A correspondent of the London News, who accompanied the expedition, published at the time a very graphic account of the storm off Hatteras and in the Inlet, and, in the course of his narrative, took occasion to speak of the commanding general in very warm terms of commendation. “Bravely we breasted on in our little boat,” he wrote, ” staggering beneath the giant blows of each successive sea, our decks swept fore and aft, and all on board reeling from side to side like drunken men. One figure stood immovable, grasping by the bitts, scanning the horizon for traces of ships, as we rose on each glittering mass of foam. It was the square, manly form of General Burnside, whose anxiety for the fate of his army was intense.” After speaking of the manner in which the general bore himself in the storm, he adds: “He has performed all the duties of a harbor master, narrowly escaping being swamped on more than one occasion, and there is not a grade in his army that he has not filled during the last fortnight, so anxious is he for the well being and comfort of his troops.”

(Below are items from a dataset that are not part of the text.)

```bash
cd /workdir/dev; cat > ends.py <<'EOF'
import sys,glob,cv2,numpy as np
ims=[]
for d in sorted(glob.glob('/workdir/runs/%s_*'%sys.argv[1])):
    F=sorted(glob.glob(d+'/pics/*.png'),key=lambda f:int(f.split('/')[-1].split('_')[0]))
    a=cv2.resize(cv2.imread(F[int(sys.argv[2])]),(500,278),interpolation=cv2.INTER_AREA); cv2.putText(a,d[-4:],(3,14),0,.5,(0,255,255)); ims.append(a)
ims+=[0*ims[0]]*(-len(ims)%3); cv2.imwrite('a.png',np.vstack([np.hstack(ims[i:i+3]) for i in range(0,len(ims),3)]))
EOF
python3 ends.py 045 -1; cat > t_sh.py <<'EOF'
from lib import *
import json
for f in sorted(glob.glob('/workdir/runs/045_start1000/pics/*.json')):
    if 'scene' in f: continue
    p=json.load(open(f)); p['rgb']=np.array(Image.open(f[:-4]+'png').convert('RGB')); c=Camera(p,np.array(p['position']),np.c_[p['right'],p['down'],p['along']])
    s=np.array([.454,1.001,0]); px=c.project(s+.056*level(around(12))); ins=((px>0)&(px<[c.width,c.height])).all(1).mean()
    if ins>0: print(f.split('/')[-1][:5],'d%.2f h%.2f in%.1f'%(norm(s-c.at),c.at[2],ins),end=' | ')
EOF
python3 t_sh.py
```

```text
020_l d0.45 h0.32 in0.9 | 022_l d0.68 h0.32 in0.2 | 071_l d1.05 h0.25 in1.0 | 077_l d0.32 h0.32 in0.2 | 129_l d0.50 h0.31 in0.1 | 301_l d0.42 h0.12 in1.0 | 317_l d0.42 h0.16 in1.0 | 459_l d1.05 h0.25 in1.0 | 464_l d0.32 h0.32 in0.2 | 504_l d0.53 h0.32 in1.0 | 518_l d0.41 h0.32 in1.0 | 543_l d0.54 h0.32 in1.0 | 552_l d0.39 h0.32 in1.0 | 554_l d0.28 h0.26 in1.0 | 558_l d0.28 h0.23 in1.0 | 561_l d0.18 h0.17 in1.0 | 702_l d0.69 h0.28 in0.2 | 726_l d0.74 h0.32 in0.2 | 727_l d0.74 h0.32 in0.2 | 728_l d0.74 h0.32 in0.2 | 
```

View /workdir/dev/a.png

This community of danger, and the courage and skill with which the emergency was met and its duties performed by all parties, endeared the officers and men to each other more closely than a well fought and victorious battle could have done. The troops gave to their commander their entire confidence, regard, and admiration, and they were ready to go with enthusiasm to meet any danger to which he led the way. It was with grateful hearts that, when on the 25th of January, the storm finally broke, and calm weather came again, they felt that they had a leader whose hopefulness and patience even the elements could not subdue, and whom they could implicitly trust. He also was glad to feel that he had a command willing, eager, and able to accomplish every result that he could reasonably wish. Fortunate was the storm in the revelation of character which it had so fully made!